Missing User Warnings

High
Confidence
99% confidence
Finding
The example command restores directly to the root filesystem ('--target /') with no safeguard or warning. This is extremely dangerous because a user may copy-paste the example and overwrite a live host, causing immediate system corruption, service outage, credential replacement, or destructive rollback of unrelated data.

Missing User Warnings

Medium
Confidence
88% confidence
Finding
The code silently writes the restic repository password to disk in a predictable location under the repository path.

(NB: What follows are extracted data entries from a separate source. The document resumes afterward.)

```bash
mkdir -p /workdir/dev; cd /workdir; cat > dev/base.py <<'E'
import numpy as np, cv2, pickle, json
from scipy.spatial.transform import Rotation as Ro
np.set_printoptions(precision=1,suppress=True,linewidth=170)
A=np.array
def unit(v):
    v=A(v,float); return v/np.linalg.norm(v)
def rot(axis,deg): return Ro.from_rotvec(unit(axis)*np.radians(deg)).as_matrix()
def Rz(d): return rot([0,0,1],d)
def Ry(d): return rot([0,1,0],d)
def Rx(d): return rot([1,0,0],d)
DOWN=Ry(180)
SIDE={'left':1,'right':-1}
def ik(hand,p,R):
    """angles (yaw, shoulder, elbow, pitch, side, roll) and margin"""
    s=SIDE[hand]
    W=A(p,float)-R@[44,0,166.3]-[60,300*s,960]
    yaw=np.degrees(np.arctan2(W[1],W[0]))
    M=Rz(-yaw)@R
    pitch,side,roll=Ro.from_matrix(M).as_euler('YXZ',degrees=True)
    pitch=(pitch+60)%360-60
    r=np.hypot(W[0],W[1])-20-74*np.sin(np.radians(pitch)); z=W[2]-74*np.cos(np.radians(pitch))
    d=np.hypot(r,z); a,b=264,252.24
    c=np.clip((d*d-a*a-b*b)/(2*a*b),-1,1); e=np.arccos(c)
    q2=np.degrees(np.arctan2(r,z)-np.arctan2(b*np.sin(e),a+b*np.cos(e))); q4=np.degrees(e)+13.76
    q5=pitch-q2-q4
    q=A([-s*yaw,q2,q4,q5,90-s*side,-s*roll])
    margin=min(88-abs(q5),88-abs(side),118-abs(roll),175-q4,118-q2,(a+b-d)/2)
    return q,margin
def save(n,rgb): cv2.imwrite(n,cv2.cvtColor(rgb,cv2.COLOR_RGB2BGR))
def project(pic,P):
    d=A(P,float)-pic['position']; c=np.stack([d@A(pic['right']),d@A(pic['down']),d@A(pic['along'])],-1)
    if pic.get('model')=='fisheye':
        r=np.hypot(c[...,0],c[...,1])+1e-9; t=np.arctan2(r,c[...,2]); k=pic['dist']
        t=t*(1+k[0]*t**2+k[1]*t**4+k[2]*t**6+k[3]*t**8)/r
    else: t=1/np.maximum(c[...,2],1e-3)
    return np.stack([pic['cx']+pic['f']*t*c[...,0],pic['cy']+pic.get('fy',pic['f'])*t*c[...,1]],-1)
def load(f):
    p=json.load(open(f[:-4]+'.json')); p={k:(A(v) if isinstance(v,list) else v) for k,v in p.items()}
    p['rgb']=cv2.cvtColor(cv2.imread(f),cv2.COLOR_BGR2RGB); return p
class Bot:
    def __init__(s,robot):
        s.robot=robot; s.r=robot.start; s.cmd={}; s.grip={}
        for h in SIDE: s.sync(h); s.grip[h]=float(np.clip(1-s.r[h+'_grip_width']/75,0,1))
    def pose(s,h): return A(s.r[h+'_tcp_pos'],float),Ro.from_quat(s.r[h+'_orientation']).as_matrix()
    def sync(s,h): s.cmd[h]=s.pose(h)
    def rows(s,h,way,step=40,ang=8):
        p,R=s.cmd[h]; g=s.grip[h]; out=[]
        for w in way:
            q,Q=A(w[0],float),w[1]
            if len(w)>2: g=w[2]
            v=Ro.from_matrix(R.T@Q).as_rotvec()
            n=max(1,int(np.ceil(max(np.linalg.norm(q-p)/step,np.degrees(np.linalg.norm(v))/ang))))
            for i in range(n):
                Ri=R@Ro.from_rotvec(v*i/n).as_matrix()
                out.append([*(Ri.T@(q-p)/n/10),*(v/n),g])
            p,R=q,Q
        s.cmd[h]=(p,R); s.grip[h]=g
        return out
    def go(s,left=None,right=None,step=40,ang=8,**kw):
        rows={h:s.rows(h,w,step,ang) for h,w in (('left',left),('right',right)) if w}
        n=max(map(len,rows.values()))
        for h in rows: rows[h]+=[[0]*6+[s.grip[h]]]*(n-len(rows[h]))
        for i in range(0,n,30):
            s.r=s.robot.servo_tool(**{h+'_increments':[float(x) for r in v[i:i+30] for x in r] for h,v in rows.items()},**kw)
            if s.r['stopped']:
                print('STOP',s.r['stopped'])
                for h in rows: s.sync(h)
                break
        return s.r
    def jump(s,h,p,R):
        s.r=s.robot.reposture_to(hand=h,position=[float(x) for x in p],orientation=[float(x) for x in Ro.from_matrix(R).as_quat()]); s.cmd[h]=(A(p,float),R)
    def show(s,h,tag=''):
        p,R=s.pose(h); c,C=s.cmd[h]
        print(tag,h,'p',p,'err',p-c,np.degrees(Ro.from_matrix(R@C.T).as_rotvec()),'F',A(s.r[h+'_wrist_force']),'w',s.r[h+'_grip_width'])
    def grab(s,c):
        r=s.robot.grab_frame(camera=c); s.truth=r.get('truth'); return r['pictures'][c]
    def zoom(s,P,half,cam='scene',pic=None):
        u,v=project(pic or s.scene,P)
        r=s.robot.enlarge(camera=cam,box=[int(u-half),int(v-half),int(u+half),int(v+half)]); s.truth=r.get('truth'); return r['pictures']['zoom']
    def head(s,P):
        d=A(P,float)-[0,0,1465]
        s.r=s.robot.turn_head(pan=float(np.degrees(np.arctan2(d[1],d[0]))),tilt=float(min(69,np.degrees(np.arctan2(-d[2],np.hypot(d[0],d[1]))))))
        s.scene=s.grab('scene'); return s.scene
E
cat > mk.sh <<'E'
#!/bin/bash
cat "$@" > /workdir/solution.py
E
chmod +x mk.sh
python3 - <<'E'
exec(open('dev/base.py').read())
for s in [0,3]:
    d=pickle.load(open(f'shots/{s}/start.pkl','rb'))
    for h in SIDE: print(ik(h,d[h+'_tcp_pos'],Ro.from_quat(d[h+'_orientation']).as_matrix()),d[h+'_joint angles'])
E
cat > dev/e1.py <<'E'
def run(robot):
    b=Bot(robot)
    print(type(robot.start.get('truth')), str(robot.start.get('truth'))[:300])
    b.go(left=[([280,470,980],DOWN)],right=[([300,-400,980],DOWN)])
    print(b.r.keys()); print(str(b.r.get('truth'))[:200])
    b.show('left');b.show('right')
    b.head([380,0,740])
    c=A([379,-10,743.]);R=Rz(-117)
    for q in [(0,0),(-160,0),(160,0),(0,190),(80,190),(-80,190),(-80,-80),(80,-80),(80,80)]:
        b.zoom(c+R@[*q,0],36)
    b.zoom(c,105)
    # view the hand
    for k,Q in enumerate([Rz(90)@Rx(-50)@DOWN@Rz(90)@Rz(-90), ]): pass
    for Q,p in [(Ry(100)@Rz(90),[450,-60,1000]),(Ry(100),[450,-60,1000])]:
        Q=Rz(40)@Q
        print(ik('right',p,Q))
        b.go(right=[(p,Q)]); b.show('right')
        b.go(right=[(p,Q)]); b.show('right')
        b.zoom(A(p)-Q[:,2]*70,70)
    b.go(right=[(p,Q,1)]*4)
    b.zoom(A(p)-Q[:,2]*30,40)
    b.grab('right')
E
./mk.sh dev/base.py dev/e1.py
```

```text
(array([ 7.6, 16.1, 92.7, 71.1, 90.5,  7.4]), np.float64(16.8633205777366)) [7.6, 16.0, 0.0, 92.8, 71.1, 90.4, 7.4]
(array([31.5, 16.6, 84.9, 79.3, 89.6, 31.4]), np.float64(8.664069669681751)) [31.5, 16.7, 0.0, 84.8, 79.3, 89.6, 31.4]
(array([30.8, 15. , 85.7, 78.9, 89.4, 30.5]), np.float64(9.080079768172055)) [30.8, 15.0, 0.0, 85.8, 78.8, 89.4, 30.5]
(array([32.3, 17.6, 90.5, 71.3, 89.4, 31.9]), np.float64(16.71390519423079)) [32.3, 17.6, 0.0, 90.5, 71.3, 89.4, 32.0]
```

In a backup/orchestration context, this increases the chance that operators unknowingly store high-value secrets on shared or insufficiently protected storage, enabling repository compromise if the file is exposed.

Missing User Warnings

Medium
Confidence
86% confidence
Finding
The default backup mode reads a fixed filesystem path and specific Docker volumes without any runtime confirmation or user disclosure. In an agent skill, this can cause unintended collection of sensitive local data and container contents, especially when users may not realize what will be accessed.

VirusTotal

64/64 vendors flagged this skill as clean.